The Map Maker feature on Google Maps is a powerful tool, but as Spiderman’s Uncle Ben said in his last breath, “With a great sense of geography comes great responsibility.” When commoners have the power to make edits to the mapping world, great things can happen if it is done correctly. However, the biking map in Minneapolis currently needs a simplification. Sure, I suppose I can bike to the back of my apartment building using the LBJ-era sidewalk, but I wouldn’t consider that pristine infrastructure for any mode of transportation, and really, do we need to list it as a trail? If out of town visitors are curious about the buzz that Minneapolis has created with bike infrastructure, they will look to the URL input first, and then buy a bicycle map second if they have to. We need to make it look more simple for the casual biker, not just the everyday two-wheel commuter. I would suggest a more rigorous but diligent peer review, as well as edit confirmations by bike-based groups like the Minneapolis Bicycle Coalition.

If we want to really show how well-established our bicycle infrastructure is to visitors, we need to show it online first in a simple manner so they aren’t accidentally coerced to ride down a staircase.

Edited note: I am not an expert in programming or HTML, so if anybody has any suggestions on how to improve this system, please speak up!

Chris Iverson

About Chris Iverson

Chris Iverson is a transportation engineer & planner for the City of Bellevue, WA and currently lives in Seattle. He holds degrees in both Civil Engineering & Urban Studies from the University of Minnesota, and worked on a myriad of transit & multimodal transportation projects in the Twin Cities. He is a former Minnesota Daily columnist, RAGBRAI participant, bad musician, marathon finisher, and an unabashed generalist.

5 thoughts on “No, Google Maps, I Cannot Bike Down A Staircase

  1. Phil

    Have you checked out http://cyclopath.org?
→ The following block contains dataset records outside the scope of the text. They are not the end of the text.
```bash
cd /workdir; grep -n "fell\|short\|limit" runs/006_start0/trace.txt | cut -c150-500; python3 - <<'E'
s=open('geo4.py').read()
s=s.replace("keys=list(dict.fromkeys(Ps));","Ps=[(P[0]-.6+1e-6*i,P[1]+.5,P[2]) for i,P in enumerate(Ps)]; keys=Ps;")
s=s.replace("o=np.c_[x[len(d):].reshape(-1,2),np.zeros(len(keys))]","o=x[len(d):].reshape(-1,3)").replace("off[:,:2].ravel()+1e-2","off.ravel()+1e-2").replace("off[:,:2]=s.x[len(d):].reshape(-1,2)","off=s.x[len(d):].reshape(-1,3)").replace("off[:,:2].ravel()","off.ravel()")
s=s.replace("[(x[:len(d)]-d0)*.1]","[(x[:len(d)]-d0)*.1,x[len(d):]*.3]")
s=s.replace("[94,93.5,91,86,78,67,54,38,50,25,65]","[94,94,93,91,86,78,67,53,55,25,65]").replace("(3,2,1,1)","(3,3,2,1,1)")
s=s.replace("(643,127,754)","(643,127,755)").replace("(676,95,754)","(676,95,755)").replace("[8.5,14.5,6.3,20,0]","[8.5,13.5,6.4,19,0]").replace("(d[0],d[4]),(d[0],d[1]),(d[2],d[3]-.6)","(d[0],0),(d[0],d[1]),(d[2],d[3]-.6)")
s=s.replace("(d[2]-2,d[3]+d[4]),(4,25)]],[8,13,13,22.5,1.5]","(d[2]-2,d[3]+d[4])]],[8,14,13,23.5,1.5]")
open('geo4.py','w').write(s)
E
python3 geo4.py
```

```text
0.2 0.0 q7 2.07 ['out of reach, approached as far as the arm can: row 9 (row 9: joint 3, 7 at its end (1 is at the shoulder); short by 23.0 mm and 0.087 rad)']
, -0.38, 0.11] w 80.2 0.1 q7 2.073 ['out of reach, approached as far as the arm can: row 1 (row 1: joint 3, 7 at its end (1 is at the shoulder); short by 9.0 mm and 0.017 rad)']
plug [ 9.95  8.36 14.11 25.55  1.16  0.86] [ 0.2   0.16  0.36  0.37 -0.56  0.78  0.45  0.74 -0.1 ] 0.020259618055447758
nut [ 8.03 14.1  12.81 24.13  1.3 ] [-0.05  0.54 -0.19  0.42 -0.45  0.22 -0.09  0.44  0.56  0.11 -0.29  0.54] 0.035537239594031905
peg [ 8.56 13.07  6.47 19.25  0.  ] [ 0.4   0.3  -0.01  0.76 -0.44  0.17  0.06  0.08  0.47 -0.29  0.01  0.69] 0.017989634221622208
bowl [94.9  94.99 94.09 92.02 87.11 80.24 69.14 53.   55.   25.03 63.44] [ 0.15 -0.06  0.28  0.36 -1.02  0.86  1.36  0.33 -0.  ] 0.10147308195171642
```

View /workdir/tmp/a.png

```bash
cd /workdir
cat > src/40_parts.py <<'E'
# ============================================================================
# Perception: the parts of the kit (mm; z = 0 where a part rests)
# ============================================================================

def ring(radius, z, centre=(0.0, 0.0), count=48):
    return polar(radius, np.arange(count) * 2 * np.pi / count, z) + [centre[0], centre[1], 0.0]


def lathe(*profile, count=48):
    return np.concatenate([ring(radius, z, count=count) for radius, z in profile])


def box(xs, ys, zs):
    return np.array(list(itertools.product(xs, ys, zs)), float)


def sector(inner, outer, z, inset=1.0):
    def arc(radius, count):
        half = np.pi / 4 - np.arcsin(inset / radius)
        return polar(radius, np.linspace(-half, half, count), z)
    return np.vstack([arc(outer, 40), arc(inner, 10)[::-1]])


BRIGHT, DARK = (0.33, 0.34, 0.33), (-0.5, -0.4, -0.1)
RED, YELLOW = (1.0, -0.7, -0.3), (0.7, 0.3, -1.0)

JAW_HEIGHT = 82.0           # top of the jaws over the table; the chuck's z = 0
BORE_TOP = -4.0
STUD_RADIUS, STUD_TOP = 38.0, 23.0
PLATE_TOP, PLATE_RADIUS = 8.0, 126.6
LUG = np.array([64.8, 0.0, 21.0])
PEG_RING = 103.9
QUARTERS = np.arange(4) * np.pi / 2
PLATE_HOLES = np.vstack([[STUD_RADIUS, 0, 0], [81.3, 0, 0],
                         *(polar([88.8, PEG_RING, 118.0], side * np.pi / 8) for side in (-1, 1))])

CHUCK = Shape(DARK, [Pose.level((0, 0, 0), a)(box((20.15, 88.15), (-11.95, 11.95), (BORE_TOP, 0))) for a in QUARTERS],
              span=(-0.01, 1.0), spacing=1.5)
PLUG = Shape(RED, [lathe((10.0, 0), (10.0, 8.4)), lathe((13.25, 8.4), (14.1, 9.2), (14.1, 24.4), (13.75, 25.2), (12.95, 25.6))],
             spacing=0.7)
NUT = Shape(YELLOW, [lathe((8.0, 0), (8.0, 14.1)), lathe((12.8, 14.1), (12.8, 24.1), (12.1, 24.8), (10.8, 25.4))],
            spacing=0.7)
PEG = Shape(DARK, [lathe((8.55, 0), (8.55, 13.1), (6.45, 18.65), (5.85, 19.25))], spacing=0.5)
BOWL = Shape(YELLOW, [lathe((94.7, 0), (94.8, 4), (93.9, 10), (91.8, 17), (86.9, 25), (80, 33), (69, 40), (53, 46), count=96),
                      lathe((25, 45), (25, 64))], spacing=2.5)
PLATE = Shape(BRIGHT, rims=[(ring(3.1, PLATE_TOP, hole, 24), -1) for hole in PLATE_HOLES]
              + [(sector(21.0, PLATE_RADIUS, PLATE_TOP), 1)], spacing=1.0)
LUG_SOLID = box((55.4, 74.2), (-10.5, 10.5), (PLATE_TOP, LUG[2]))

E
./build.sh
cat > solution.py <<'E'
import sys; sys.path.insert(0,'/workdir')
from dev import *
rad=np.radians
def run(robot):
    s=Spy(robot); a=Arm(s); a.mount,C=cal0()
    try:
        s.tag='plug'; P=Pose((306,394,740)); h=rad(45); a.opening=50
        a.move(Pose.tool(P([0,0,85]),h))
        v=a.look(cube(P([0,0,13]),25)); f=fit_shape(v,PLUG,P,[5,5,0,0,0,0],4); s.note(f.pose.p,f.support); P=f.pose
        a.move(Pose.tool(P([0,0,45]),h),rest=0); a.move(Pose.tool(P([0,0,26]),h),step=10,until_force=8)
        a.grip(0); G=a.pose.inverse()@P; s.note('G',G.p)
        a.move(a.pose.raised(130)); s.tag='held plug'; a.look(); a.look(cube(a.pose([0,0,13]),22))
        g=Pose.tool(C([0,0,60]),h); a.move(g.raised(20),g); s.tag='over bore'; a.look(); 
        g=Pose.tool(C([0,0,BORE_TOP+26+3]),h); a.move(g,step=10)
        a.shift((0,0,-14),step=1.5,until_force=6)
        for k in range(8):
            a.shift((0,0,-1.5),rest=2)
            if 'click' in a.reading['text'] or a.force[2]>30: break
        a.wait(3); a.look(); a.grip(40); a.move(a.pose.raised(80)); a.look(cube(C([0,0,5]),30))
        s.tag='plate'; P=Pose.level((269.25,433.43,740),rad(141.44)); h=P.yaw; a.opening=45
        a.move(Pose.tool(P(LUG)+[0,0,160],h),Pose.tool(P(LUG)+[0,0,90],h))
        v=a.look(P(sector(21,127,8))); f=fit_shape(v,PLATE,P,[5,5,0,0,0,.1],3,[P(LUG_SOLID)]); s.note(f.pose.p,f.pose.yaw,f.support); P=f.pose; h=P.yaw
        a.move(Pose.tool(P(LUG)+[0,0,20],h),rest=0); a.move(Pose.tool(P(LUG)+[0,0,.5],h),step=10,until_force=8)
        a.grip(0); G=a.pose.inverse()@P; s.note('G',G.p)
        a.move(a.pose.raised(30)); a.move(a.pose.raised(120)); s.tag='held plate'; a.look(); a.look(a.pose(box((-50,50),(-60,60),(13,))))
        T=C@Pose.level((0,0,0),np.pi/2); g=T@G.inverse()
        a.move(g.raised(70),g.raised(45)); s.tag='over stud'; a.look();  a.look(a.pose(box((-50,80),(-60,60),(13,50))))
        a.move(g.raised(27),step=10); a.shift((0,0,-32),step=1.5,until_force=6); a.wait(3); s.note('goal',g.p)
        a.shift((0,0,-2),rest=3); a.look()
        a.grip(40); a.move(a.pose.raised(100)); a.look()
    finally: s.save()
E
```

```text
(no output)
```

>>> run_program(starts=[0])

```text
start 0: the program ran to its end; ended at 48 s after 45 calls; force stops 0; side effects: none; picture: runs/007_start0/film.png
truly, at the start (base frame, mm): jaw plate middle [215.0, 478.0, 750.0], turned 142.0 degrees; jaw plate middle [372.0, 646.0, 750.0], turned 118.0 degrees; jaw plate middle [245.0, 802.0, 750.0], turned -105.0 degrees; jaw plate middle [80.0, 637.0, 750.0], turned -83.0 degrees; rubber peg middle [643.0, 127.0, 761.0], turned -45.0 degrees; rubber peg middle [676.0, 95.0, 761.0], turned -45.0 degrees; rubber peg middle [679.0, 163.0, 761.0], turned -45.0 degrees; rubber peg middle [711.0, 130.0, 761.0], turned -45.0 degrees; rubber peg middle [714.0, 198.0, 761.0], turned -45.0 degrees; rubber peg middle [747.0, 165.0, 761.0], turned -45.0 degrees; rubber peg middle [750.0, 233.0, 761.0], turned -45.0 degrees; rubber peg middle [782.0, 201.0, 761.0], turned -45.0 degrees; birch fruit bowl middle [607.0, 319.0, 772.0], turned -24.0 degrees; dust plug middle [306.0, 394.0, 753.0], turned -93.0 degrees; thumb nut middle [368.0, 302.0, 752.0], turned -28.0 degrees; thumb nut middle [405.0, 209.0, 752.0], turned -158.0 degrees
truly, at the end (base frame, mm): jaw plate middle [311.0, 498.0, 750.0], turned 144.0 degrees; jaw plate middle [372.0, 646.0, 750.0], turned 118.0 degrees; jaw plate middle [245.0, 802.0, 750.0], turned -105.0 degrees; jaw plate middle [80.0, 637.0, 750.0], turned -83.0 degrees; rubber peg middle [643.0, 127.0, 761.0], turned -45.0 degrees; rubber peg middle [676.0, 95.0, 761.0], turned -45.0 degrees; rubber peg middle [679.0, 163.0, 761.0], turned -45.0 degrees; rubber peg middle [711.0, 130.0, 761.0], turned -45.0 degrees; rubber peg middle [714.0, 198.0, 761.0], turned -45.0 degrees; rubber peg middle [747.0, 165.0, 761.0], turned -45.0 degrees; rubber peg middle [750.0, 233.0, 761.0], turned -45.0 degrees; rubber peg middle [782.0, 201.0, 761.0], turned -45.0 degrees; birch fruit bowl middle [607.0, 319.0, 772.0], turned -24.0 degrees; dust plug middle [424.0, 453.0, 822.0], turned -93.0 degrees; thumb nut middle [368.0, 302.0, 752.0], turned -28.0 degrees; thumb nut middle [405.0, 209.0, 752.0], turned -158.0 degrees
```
It’s got tons of great features, and is great for route planning, but unfortunately, lacks the seamlessness and intuitiveness of Google Maps when it comes to quick directions, local businesses, adjusting routes by dragging the route, iPhone integration, etc.

  2. Chris IversonChris Iverson Post author

    I have looked at Cyclotrack, and I am kicking myself that I forgot to mention it in my post. I remember back in like 2010 when it came out – it was a big deal at the time locally. But like you said, the intuitiveness and simplicity of the system is lacking. The user interface and pixel optimization speed when zooming in always deters me from it.

  3. Walker AngellWalker Angell

    The problem with all of these is that they rely on one single interpretation of what constitutes a bikeway. Perhaps a better system might be to document the features along a road segment (lanes, lane widths, posted speed, actual speed (or calculated from posted/lanewidth), shoulder, sidewalk, bikeway, MUP, etc.) Then various apps or individuals can use this information to provide the user a route suitable to their desires or to produce a map with shades or red/yellow/green indicating how good of a bicycling facility exists.

  4. Walker AngellWalker Angell

    For example, Google maps shows a curvy section of Koehler Rd in Vadnais Heights as Bicycle Friendly. My neighbors, who would like to ride their bikes to the shopping on the east end of Koehler would strongly disagree with that. Yet vehicular cyclists think the road is great. Document it’s attributes in OSM and then vehicular cyclists can get the route they want, and the other 98% can get their desired route (which in this case, and getting to David’s excellent article https://streets.mn/2013/09/09/its-not-the-suburbs-its-mid-late-20th-century-urban-design-and-architecture/, doesn’t exist).

    1. brad

      I just want to make explicit one thing implied in both the original post, and Walker’s comment: the data you put into OSM *anyone* can get out and display, analyze, add to and/or update however they want. With Google, you can enter data via MapMaker, but Google will keep it and decide how to display it.